Performance improvement of heat recovery-based power generation (HRPG) systems puzzles researchers due to the implicitly coupled property. This contribution builds the heat current model of a HRPG system and applies the circuit principle to derive its heat transfer and conversion constraints. Then, derivation of the flow resistance balance equations describes the pressure distribution in circulation loop. Combining with the relations between fluid temperatures and pressures constructs the integrated system model.
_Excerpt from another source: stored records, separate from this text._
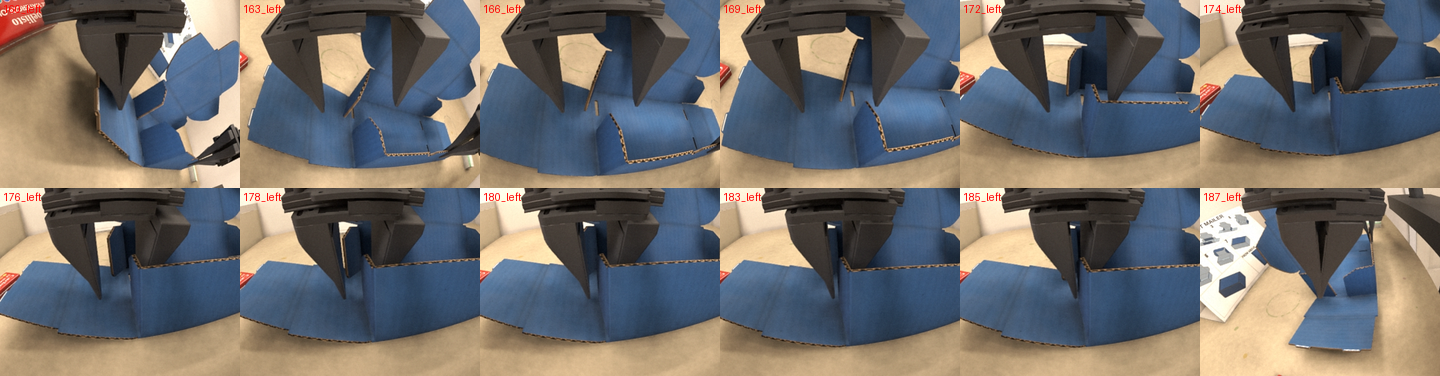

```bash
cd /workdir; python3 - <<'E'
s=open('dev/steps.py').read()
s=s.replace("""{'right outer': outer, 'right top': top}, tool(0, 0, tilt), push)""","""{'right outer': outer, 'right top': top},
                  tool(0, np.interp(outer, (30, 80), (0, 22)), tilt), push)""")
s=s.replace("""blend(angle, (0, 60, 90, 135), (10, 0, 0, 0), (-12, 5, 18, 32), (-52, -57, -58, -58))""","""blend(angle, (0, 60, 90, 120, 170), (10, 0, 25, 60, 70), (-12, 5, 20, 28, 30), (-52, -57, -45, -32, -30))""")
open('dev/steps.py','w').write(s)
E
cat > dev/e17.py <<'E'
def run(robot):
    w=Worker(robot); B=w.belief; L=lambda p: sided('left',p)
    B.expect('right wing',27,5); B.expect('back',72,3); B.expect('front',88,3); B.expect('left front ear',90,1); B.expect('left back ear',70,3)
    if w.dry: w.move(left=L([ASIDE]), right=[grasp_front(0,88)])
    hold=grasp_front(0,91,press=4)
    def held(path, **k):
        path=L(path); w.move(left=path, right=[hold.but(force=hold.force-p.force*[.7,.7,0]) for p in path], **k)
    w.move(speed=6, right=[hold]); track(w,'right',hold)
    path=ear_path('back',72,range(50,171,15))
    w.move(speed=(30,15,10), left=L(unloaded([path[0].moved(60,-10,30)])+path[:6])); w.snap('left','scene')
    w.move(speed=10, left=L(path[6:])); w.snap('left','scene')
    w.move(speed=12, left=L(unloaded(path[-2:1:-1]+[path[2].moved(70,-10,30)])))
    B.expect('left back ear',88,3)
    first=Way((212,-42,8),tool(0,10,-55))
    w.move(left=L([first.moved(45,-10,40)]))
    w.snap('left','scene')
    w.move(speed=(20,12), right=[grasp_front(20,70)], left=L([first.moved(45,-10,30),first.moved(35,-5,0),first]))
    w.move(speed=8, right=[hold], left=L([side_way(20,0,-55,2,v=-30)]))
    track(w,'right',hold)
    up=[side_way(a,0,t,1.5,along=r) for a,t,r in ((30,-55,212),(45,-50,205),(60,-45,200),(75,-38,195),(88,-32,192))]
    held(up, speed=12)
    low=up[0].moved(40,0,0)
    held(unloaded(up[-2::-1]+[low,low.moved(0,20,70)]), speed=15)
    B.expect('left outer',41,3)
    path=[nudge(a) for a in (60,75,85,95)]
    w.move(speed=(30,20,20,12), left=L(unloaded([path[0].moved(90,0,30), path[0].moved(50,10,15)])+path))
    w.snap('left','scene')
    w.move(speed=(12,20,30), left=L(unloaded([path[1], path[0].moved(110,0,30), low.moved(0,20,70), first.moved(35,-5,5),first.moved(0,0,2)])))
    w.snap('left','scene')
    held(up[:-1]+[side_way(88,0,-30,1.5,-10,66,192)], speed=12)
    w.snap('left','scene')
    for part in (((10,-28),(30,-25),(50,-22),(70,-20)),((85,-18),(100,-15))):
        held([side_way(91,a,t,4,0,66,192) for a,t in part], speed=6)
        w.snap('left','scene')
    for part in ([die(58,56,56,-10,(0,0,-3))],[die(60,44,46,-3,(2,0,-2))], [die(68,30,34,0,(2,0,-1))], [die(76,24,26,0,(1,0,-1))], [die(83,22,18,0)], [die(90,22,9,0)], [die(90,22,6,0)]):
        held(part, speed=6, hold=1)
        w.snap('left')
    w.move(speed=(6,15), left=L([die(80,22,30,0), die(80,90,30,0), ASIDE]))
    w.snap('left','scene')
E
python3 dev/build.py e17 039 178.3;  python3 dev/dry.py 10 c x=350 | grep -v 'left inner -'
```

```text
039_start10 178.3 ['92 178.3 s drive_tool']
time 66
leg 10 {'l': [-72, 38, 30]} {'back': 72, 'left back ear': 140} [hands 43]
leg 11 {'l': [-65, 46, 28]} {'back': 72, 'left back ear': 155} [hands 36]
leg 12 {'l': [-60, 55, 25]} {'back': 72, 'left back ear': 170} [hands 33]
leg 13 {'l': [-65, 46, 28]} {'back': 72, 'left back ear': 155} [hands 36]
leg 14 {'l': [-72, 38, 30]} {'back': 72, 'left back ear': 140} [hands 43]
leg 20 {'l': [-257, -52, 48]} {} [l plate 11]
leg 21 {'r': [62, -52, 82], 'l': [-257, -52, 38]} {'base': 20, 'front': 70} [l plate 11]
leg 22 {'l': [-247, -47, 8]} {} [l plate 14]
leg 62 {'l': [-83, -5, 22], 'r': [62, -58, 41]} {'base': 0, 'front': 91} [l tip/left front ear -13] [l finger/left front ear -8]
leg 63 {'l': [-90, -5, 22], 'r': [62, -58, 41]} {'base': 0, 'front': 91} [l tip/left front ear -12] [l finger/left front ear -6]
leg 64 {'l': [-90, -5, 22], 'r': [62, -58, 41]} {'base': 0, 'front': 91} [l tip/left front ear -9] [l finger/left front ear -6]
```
Based on the separation of linear topology equations and explicit nonlinear component equations from implicit nonlinear constraints using heat current model, this contribution introduces a fast and stable divide-and-conquer solution scheme, which solves linear equations in iterations and updates the iterative variables by substitutions. Finally, optimization of the fluid flow rates for the maximum net electricity generation under different working conditions shows the superiority of the heat current method over the commercial software Ebsilon. The optimized results show that a smaller mass flow rate of flue gas leads to lower optimal evaporation and condensation pressures, while the optimal dryness fraction of exhaust steam is almost unchanged. Besides, the constant backpressure operation strategy apparently deviates from the optima, and the maximum deviation reaches 8.6%.

Suggested Citation

  • Chen, Xi & Chen, Qun & Chen, Hong & Xu, Ying-Gen & Zhao, Tian & Hu, Kang & He, Ke-Lun, 2019. "Heat current method for analysis and optimization of heat recovery-based power generation systems," Energy, Elsevier, vol. 189(C).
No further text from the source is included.